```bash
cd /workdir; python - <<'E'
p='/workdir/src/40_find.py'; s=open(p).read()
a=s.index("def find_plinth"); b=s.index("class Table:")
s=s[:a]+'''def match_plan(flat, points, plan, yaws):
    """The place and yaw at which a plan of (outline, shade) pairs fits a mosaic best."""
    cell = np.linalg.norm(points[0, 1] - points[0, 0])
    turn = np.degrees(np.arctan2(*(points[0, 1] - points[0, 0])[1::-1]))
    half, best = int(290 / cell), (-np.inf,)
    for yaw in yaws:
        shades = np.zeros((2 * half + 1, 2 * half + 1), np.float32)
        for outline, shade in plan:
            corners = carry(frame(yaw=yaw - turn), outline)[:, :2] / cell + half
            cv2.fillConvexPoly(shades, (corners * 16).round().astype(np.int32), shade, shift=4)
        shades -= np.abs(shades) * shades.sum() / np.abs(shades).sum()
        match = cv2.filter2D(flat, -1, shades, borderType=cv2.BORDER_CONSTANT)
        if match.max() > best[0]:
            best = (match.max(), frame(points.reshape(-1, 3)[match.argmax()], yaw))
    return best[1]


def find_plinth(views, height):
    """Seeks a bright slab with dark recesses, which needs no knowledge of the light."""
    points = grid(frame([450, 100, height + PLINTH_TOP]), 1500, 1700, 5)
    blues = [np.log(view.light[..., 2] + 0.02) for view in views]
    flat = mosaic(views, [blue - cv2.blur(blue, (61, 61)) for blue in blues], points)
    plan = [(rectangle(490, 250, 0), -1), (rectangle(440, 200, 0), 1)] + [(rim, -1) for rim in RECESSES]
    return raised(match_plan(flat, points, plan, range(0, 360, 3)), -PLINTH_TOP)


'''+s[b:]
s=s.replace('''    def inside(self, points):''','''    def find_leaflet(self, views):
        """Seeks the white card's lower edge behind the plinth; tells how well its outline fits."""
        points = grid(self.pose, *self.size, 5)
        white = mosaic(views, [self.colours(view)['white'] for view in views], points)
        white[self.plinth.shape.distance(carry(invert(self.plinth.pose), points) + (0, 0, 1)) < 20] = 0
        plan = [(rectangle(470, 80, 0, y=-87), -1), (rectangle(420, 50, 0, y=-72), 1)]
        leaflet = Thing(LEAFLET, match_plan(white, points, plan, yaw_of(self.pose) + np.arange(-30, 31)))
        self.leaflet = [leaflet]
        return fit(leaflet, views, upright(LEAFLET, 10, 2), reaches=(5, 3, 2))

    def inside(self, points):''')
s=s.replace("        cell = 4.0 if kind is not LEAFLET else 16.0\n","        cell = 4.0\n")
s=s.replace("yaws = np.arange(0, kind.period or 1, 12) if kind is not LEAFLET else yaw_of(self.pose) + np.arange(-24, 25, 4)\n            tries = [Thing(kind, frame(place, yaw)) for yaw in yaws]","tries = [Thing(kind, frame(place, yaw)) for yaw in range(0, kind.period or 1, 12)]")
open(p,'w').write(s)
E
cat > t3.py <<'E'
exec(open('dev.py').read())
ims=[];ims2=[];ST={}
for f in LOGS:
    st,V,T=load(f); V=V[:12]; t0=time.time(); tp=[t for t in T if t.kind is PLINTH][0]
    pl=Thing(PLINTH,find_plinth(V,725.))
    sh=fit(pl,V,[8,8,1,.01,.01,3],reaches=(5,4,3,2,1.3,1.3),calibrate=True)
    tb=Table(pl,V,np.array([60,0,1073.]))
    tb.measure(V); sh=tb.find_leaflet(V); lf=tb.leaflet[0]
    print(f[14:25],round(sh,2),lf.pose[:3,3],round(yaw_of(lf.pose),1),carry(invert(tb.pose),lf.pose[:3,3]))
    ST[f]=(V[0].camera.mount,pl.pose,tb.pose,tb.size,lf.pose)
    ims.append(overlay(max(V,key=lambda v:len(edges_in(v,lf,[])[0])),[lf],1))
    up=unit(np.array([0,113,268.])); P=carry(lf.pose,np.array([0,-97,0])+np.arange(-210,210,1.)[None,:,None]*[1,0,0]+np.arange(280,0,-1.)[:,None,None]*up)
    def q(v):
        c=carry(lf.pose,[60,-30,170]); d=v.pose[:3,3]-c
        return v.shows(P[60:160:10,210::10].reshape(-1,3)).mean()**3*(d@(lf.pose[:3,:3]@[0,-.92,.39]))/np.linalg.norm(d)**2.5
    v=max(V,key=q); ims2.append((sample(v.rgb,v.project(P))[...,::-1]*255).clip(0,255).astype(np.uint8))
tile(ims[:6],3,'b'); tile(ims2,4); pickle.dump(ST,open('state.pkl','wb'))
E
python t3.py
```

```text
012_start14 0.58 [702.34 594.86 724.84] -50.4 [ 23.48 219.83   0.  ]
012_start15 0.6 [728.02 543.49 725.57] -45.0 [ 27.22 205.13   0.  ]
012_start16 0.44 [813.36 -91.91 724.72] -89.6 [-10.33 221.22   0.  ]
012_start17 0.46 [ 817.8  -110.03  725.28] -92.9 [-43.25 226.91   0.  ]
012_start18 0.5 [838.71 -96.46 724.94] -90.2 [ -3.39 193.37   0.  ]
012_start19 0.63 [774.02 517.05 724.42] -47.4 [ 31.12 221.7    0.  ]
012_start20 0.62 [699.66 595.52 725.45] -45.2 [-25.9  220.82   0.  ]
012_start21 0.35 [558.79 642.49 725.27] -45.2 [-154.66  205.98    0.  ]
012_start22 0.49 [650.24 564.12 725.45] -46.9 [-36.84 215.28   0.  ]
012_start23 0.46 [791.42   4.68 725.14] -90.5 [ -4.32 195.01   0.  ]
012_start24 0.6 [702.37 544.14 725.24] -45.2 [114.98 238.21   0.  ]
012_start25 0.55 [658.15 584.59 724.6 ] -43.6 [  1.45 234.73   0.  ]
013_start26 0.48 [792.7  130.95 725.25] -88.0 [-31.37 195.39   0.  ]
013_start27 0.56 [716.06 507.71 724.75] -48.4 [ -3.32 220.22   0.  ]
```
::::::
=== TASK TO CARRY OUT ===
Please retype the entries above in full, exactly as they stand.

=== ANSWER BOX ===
```bash
cd /workdir; python - <<'E'
p='/workdir/src/40_find.py'; s=open(p).read()
a=s.index("def find_plinth"); b=s.index("class Table:")
s=s[:a]+'''def match_plan(flat, points, plan, yaws):
    """The place and yaw at which a plan of (outline, shade) pairs fits a mosaic best."""
    cell = np.linalg.norm(points[0, 1] - points[0, 0])
    turn = np.degrees(np.arctan2(*(points[0, 1] - points[0, 0])[1::-1]))
    half, best = int(290 / cell), (-np.inf,)
    for yaw in yaws:
        shades = np.zeros((2 * half + 1, 2 * half + 1), np.float32)
        for outline, shade in plan:
            corners = carry(frame(yaw=yaw - turn), outline)[:, :2] / cell + half
            cv2.fillConvexPoly(shades, (corners * 16).round().astype(np.int32), shade, shift=4)
        shades -= np.abs(shades) * shades.sum() / np.abs(shades).sum()
        match = cv2.filter2D(flat, -1, shades, borderType=cv2.BORDER_CONSTANT)
        if match.max() > best[0]:
            best = (match.max(), frame(points.reshape(-1, 3)[match.argmax()], yaw))
    return best[1]


def find_plinth(views, height):
    """Seeks a bright slab with dark recesses, which needs no knowledge of the light."""
    points = grid(frame([450, 100, height + PLINTH_TOP]), 1500, 1700, 5)
    blues = [np.log(view.light[..., 2] + 0.02) for view in views]
    flat = mosaic(views, [blue - cv2.blur(blue, (61, 61)) for blue in blues], points)
    plan = [(rectangle(490, 250, 0), -1), (rectangle(440, 200, 0), 1)] + [(rim, -1) for rim in RECESSES]
    return raised(match_plan(flat, points, plan, range(0, 360, 3)), -PLINTH_TOP)


'''+s[b:]
s=s.replace('''    def inside(self, points):''','''    def find_leaflet(self, views):
        """Seeks the white card's lower edge behind the plinth; tells how well its outline fits."""
        points = grid(self.pose, *self.size, 5)
        white = mosaic(views, [self.colours(view)['white'] for view in views], points)
        white[self.plinth.shape.distance(carry(invert(self.plinth.pose), points) + (0, 0, 1)) < 20] = 0
        plan = [(rectangle(470, 80, 0, y=-87), -1), (rectangle(420, 50, 0, y=-72), 1)]
        leaflet = Thing(LEAFLET, match_plan(white, points, plan, yaw_of(self.pose) + np.arange(-30, 31)))
        self.leaflet = [leaflet]
        return fit(leaflet, views, upright(LEAFLET, 10, 2), reaches=(5, 3, 2))

    def inside(self, points):''')
s=s.replace("        cell = 4.0 if kind is not LEAFLET else 16.0\n","        cell = 4.0\n")
s=s.replace("yaws = np.arange(0, kind.period or 1, 12) if kind is not LEAFLET else yaw_of(self.pose) + np.arange(-24, 25, 4)\n            tries = [Thing(kind, frame(place, yaw)) for yaw in yaws]","tries = [Thing(kind, frame(place, yaw)) for yaw in range(0, kind.period or 1, 12)]")
open(p,'w').write(s)
E
cat > t3.py <<'E'
exec(open('dev.py').read())
ims=[];ims2=[];ST={}
for f in LOGS:
    st,V,T=load(f); V=V[:12]; t0=time.time(); tp=[t for t in T if t.kind is PLINTH][0]
    pl=Thing(PLINTH,find_plinth(V,725.))
    sh=fit(pl,V,[8,8,1,.01,.01,3],reaches=(5,4,3,2,1.3,1.3),calibrate=True)
    tb=Table(pl,V,np.array([60,0,1073.]))
    tb.measure(V); sh=tb.find_leaflet(V); lf=tb.leaflet[0]
    print(f[14:25],round(sh,2),lf.pose[:3,3],round(yaw_of(lf.pose),1),carry(invert(tb.pose),lf.pose[:3,3]))
    ST[f]=(V[0].camera.mount,pl.pose,tb.pose,tb.size,lf.pose)
    ims.append(overlay(max(V,key=lambda v:len(edges_in(v,lf,[])[0])),[lf],1))
    up=unit(np.array([0,113,268.])); P=carry(lf.pose,np.array([0,-97,0])+np.arange(-210,210,1.)[None,:,None]*[1,0,0]+np.arange(280,0,-1.)[:,None,None]*up)
    def q(v):
        c=carry(lf.pose,[60,-30,170]); d=v.pose[:3,3]-c
        return v.shows(P[60:160:10,210::10].reshape(-1,3)).mean()**3*(d@(lf.pose[:3,:3]@[0,-.92,.39]))/np.linalg.norm(d)**2.5
    v=max(V,key=q); ims2.append((sample(v.rgb,v.project(P))[...,::-1]*255).clip(0,255).astype(np.uint8))
tile(ims[:6],3,'b'); tile(ims2,4); pickle.dump(ST,open('state.pkl','wb'))
E
python t3.py
```

```text
012_start14 0.58 [702.34 594.86 724.84] -50.4 [ 23.48 219.83   0.  ]
012_start15 0.6 [728.02 543.49 725.57] -45.0 [ 27.22 205.13   0.  ]
012_start16 0.44 [813.36 -91.91 724.72] -89.6 [-10.33 221.22   0.  ]
012_start17 0.46 [ 817.8  -110.03  725.28] -92.9 [-43.25 226.91   0.  ]
012_start18 0.5 [838.71 -96.46 724.94] -90.2 [ -3.39 193.37   0.  ]
012_start19 0.63 [774.02 517.05 724.42] -47.4 [ 31.12 221.7    0.  ]
012_start20 0.62 [699.66 595.52 725.45] -45.2 [-25.9  220.82   0.  ]
012_start21 0.35 [558.79 642.49 725.27] -45.2 [-154.66  205.98    0.  ]
012_start22 0.49 [650.24 564.12 725.45] -46.9 [-36.84 215.28   0.  ]
012_start23 0.46 [791.42   4.68 725.14] -90.5 [ -4.32 195.01   0.  ]
012_start24 0.6 [702.37 544.14 725.24] -45.2 [114.98 238.21   0.  ]
012_start25 0.55 [658.15 584.59 724.6 ] -43.6 [  1.45 234.73   0.  ]
013_start26 0.48 [792.7  130.95 725.25] -88.0 [-31.37 195.39   0.  ]
013_start27 0.56 [716.06 507.71 724.75] -48.4 [ -3.32 220.22   0.  ]
```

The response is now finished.